Aujourd'hui, en relisant le «Crocodile”, nous voyons une histoire joyeuse, absurde et musicale, qui ravit les enfants depuis plus d'un siècle. Mais pour la censure soviétique, ce n'était pas un texte d'enfance, mais une déclaration politique. On y cherchait des allusions à la lutte de classes, des parodies sur les classiques, des images idéologiquement néfastes. Le Conseil scientifique d'État interdisait la publication du «Crocodile”, et la critique pédagogique voyait en lui une «danger” et l'«introduction de l'idéologie bourgeoise ».
Le paradoxe est que Tchoukowsky, plus que quiconque, a renouvelé la poésie enfantine russe. Il a créé un langage que les enfants entendent et comprennent, des rythmes qui restent gravés dans la mémoire pour toujours. Mais c'est cette liberté linguistique qui semblait suspecte à un système habitué à contrôler chaque mot. Tchoukowsky n'écrivait pas sur les kolkhozes et les éclaireurs, il écrivait sur les crocodiles et les mouches — et cela suffisait pour le déclarer ennemi.
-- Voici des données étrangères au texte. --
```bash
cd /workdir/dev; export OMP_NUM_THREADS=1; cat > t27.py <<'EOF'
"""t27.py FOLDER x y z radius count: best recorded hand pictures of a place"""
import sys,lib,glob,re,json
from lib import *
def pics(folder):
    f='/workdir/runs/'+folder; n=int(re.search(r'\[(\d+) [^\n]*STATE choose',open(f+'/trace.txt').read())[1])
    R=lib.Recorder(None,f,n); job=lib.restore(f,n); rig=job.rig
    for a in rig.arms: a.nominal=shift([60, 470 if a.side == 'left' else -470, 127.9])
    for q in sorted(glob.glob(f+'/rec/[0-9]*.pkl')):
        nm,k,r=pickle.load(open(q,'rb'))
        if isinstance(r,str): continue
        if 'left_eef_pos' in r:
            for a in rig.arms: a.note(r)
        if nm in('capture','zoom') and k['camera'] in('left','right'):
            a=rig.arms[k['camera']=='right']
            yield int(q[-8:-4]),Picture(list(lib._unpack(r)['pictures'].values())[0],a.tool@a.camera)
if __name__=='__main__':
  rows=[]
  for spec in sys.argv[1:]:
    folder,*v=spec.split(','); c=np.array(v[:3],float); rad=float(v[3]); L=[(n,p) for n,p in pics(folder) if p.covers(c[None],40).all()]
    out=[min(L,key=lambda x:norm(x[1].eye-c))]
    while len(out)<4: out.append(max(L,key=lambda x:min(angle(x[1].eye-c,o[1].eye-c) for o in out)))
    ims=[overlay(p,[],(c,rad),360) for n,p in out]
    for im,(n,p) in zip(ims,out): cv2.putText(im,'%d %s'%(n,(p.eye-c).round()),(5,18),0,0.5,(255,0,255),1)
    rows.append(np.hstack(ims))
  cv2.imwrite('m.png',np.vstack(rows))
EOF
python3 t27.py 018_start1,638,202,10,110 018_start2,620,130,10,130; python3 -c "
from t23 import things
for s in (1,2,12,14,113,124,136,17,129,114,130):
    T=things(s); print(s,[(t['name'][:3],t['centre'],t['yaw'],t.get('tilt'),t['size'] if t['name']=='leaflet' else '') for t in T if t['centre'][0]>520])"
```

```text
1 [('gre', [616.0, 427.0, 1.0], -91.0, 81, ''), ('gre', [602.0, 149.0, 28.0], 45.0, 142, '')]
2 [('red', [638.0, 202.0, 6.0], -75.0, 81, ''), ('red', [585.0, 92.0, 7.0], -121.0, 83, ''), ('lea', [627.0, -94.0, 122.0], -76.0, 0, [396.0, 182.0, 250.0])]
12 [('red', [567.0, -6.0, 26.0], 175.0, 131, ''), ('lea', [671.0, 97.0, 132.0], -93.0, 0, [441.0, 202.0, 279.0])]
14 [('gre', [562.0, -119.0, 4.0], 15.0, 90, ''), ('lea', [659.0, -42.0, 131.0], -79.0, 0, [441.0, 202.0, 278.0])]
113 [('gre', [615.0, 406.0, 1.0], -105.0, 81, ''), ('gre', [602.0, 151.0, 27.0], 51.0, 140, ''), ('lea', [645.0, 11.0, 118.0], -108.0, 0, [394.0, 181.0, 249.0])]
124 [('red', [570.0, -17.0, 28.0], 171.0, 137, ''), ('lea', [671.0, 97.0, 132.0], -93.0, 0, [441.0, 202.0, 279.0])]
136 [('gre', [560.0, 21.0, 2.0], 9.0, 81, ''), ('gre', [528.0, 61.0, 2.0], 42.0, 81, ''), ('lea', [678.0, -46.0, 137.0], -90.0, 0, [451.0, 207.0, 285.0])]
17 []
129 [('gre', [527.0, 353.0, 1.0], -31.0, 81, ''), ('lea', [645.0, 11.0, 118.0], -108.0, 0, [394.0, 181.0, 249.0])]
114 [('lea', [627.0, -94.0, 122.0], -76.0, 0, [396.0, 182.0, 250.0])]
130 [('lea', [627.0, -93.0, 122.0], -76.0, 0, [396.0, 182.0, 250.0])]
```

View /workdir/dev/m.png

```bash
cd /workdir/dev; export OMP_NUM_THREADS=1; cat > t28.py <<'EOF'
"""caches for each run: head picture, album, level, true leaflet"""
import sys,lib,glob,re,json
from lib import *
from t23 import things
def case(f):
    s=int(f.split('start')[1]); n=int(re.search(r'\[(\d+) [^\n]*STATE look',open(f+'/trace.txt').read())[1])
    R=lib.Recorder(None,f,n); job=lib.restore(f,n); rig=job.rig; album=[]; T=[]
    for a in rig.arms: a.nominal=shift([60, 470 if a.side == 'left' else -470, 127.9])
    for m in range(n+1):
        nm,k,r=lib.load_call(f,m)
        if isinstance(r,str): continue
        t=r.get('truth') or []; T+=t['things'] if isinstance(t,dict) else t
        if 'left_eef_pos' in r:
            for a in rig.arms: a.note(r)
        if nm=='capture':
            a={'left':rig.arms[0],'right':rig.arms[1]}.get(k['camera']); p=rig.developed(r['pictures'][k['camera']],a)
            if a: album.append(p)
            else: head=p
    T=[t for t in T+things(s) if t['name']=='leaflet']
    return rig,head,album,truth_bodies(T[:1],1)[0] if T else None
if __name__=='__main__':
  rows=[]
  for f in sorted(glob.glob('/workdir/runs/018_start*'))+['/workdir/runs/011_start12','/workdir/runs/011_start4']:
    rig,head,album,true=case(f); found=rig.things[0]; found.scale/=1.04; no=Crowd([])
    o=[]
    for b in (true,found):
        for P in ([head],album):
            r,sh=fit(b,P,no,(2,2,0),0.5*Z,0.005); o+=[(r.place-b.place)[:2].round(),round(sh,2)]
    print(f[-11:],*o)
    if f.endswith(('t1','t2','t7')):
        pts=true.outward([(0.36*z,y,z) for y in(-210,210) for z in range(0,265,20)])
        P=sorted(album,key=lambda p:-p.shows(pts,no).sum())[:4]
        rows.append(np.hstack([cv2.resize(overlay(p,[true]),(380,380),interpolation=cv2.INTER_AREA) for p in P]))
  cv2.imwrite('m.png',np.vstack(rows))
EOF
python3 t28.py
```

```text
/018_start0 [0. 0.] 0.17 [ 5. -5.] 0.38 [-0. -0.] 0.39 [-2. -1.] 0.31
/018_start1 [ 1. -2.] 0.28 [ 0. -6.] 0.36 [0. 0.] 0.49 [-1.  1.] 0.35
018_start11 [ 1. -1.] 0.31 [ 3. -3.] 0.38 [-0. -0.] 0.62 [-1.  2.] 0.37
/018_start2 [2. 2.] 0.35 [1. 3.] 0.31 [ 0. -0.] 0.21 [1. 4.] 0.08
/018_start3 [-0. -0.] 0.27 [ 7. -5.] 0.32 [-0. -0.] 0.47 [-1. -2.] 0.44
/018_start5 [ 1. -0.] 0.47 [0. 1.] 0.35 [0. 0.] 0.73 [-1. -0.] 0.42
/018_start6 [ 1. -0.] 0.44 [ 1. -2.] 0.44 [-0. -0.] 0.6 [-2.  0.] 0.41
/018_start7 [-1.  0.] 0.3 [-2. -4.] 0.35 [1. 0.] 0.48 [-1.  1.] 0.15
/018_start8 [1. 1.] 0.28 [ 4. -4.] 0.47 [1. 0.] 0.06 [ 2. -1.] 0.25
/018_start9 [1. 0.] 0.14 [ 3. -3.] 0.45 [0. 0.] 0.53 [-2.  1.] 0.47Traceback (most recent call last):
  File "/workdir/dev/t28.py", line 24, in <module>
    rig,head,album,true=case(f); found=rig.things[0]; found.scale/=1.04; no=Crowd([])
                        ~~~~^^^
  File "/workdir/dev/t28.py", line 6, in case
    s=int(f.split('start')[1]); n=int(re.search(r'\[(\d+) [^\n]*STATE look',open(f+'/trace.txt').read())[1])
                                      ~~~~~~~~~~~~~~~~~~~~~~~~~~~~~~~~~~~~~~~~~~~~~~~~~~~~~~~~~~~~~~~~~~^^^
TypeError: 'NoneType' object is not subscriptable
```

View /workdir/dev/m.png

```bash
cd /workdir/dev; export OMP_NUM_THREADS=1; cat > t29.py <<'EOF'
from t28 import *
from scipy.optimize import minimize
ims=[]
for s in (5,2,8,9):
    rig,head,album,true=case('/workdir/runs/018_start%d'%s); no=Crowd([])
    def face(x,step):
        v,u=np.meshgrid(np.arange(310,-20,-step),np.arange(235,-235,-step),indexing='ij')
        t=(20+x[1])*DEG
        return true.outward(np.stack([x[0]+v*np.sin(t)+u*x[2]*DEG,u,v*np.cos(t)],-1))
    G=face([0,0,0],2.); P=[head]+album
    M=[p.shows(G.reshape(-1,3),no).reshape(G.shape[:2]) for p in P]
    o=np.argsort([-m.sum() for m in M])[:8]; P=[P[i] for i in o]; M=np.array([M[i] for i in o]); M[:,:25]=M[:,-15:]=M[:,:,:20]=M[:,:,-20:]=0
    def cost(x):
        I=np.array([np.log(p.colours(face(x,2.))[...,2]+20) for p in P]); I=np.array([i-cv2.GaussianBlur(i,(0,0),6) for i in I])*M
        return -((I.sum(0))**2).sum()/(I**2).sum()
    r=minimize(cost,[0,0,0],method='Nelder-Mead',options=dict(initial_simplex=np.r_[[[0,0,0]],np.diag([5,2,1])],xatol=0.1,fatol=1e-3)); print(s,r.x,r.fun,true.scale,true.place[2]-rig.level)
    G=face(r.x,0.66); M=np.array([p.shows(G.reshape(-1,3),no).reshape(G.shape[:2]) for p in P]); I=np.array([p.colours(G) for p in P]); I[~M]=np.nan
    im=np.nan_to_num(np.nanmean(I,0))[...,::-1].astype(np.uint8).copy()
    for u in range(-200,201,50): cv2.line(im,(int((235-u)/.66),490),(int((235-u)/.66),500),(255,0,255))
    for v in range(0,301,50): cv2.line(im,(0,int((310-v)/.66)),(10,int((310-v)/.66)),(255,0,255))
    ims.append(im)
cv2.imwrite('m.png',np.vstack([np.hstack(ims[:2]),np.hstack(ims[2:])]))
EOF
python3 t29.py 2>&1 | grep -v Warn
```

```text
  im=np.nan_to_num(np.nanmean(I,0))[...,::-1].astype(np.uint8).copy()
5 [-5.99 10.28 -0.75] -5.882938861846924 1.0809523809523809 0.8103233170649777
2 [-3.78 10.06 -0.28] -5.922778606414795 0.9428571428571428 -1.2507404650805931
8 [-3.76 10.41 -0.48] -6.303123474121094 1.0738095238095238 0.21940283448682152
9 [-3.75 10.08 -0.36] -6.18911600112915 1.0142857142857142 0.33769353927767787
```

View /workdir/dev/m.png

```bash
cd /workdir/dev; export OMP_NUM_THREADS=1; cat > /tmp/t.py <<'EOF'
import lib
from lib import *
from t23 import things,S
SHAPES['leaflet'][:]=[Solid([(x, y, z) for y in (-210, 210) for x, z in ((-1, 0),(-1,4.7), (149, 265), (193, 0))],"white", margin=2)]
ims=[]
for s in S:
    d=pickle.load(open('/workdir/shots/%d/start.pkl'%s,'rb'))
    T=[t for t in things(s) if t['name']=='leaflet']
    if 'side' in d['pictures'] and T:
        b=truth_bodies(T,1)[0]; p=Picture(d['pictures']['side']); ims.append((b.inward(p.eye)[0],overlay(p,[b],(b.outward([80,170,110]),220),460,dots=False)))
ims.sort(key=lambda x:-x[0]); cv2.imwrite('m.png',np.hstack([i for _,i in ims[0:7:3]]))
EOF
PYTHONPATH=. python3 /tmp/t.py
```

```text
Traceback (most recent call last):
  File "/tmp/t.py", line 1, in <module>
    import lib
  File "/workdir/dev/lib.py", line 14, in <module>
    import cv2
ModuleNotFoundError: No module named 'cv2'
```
Ce n'est qu'après la mort de Staline, dans l'ère de la déthérence khrouchtchevienne, que le «Crocodile” est revenu aux lecteurs. Tchoukowsky a vécu jusqu'à ce moment et a à nouveau vu ses livres sur les étagères. Aujourd'hui, ses histoires sont une classique que tout le monde connaît. Et l'histoire de leur interdiction est devenue l'un des exemples les plus éclatants de la manière dont l'idéologie peut aveugler et faire voir le danger là où il n'y a que la joie enfantine et l'imagination. Dans les années 1950, en se souvenant des années de persécution, Tchoukowsky écrivait dans son journal : «Oh, si on avait publié mon „Crocodile” et mon „Bibigon” !” Maintenant, son «Crocodile” est édité en millions d'exemplaires — et c'est la meilleure victoire que la littérature peut remporter sur la censure.